В письме Цельтеру Гёте, обращаясь не только к другу, но и к потомкам, описывает этот свой последний выезд. Кроме того, сохранилось еще одно свидетельство, оставленное инспектором Иоганном Кристианом Маром, который хорошо знал окрестности Ильменау и сопровождал Гёте в его прогулках по старым заросшим тропам и недавно проложенным дорогам.
На второй день путешествия, в субботу 27 августа, Гёте оставляет внуков на попечение слуги и вместе с Маром совершает восхождение на гору Кикельхан. Стоя на вершине горы у ротонды, они любуются удивительным видом. «Ах! – восклицает Гёте. – Если бы только мой славный герцог Карл Август мог еще раз увидеть эту красоту!»[1774] После этого он спрашивает Мара про «маленькую хижину», которая должна быть где-то здесь поблизости. Он хотел бы туда попасть. «И в самом деле, – пишет Мар, – он бодро зашагал сквозь довольно высокие кусты черники, покрывавшие вершину горы, к хорошо знакомому двухэтажному охотничьему домику, сколоченному из брусьев и досок. На верхний этаж вела крутая лестница. Я предложил ему свою помощь, но он с юношеской беспечностью отказался, заметив: “Вы же не думаете, что я не могу сам подняться по лестнице; с этим я еще отлично справляюсь”. Войдя в верхнюю комнату, он сказал: “В былые времена <…> я прожил здесь восемь дней и написал на стене маленькое стихотворение. Хотел бы я взглянуть на него еще разок”»[1775]. И действительно, поднявшись наверх, они увидели нацарапанные карандашом четверостишия, хорошо известные читателю уже в те времена, но пока не вошедшие ни в одно авторизованное издание сочинений: «Горные вершины спят во тьме ночной…» Здесь Гёте впервые перечитывает эти строки, и «слезы текут по его щекам».
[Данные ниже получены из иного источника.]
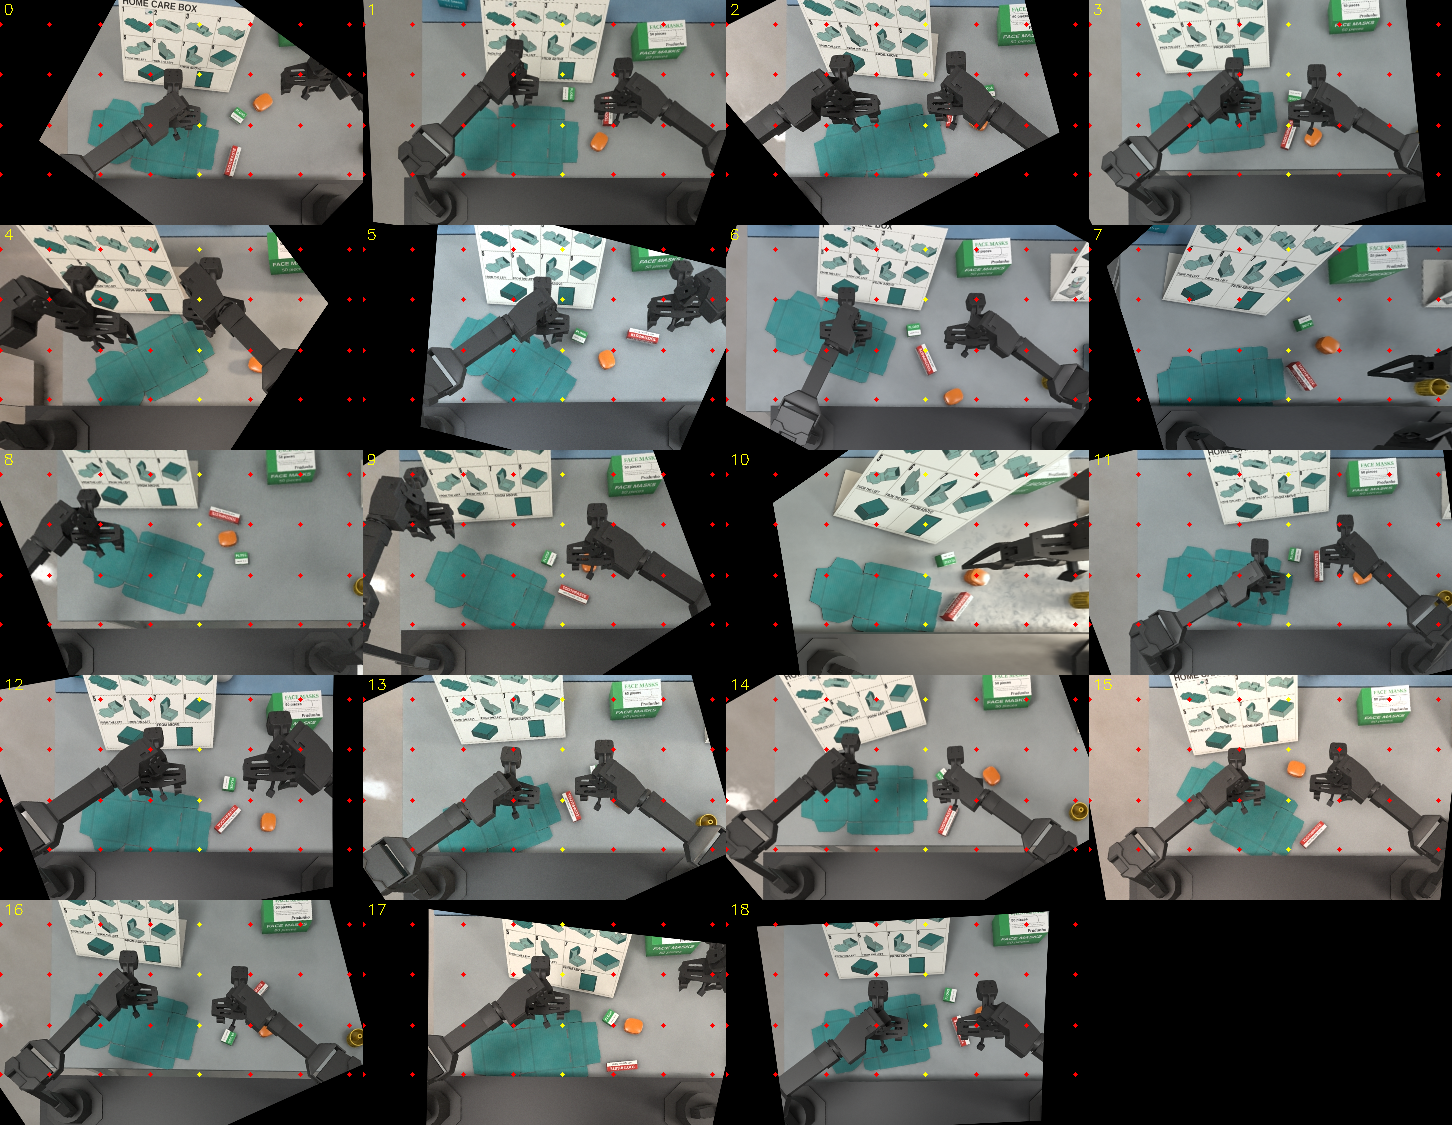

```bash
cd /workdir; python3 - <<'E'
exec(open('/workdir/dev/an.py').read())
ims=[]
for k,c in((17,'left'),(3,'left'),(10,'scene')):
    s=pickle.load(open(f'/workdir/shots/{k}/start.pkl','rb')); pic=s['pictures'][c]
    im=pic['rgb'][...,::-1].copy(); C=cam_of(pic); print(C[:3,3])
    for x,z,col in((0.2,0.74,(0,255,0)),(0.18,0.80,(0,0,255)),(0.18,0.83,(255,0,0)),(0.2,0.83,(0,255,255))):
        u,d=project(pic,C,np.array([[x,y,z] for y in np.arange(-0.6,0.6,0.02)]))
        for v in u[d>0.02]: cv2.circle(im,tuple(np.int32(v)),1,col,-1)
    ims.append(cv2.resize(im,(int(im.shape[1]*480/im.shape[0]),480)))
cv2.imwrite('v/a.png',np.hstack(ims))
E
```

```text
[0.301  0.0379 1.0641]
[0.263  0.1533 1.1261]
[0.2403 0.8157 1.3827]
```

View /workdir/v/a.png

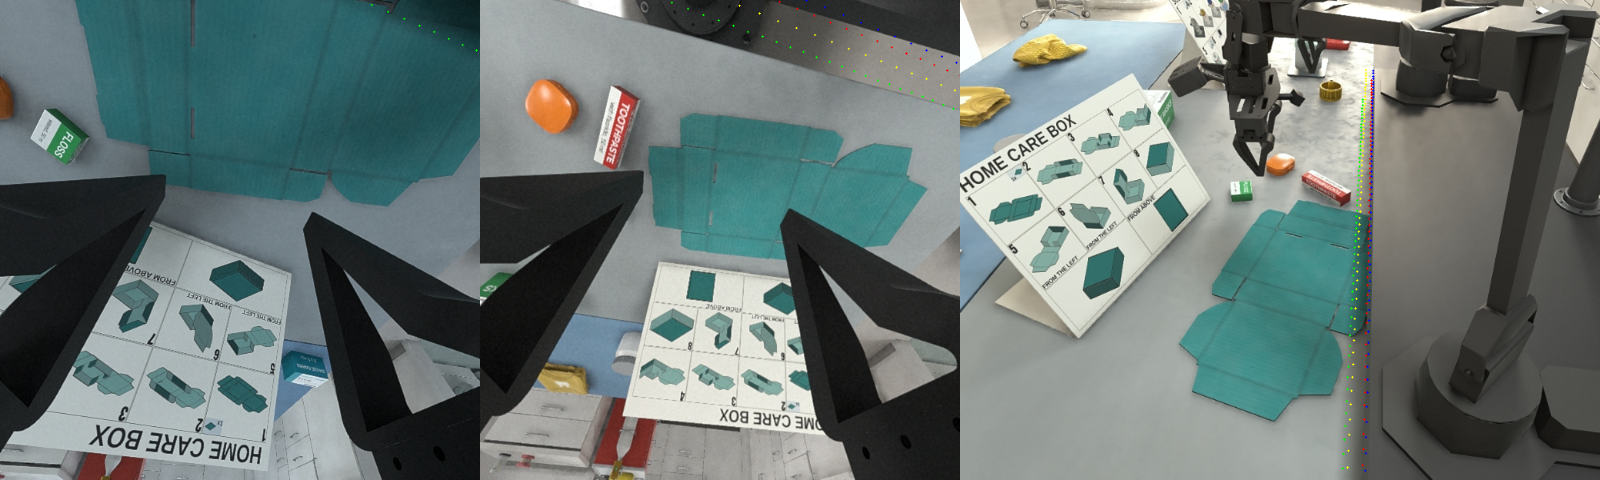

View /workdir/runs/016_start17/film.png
Это был кульминационный момент последнего путешествия Гёте в Ильменау, о котором узнали лишь потомки. Сам день рождения прошел радостно и легко. Гёте завтракал с внуками, когда перед ними появился небольшой духовой оркестр и заиграл кантату Баха «Се, ныне все благословляйте Бога». Девушки в белых одеждах с венками на голове читали стихи, а когда все закончилось, Гёте поставил перед собой бокал – подарок Амалии фон Леветцов с выгравированными инициалами ее дочерей, который она преподнесла ему летом 1823 года в Мариенбаде и который он предусмотрительно взял с собой из Веймара. Не Ульрике, а ее матери он пишет: «Сегодня <…> я ставлю перед собою этот бокал, напоминающий мне череду былых лет и воскрешающий в моем воображении прекраснейшие часы жизни»[1776].
В гётевском рассказе Цельтеру об этой поездке чувствуется его сильная взволнованность, однако теперь он погружает свои личные переживания в общий контекст природной и человеческой жизни. «В заброшенной дощатой хижине, возвышающейся над верхушками елей, я обнаружил ту самую надпись, – пишет он и продолжает: – После стольких лет было нетрудно понять, что вечно, а что преходяще. Удачи выступили на первый план и могли послужить утешением, неудачи были пережиты и забылись. Каждый, от угольщика и до владельца фарфорового завода, по-прежнему жил в соответствии со своим предназначением. Ковали железо, из рудных жил добывали бурый камень, <…> варили смолу, <…> и так все шло своим чередом <…>. В целом здесь можно видеть достойное восхищения использование разнообразнейших земных и горных поверхностей и недр»[1777].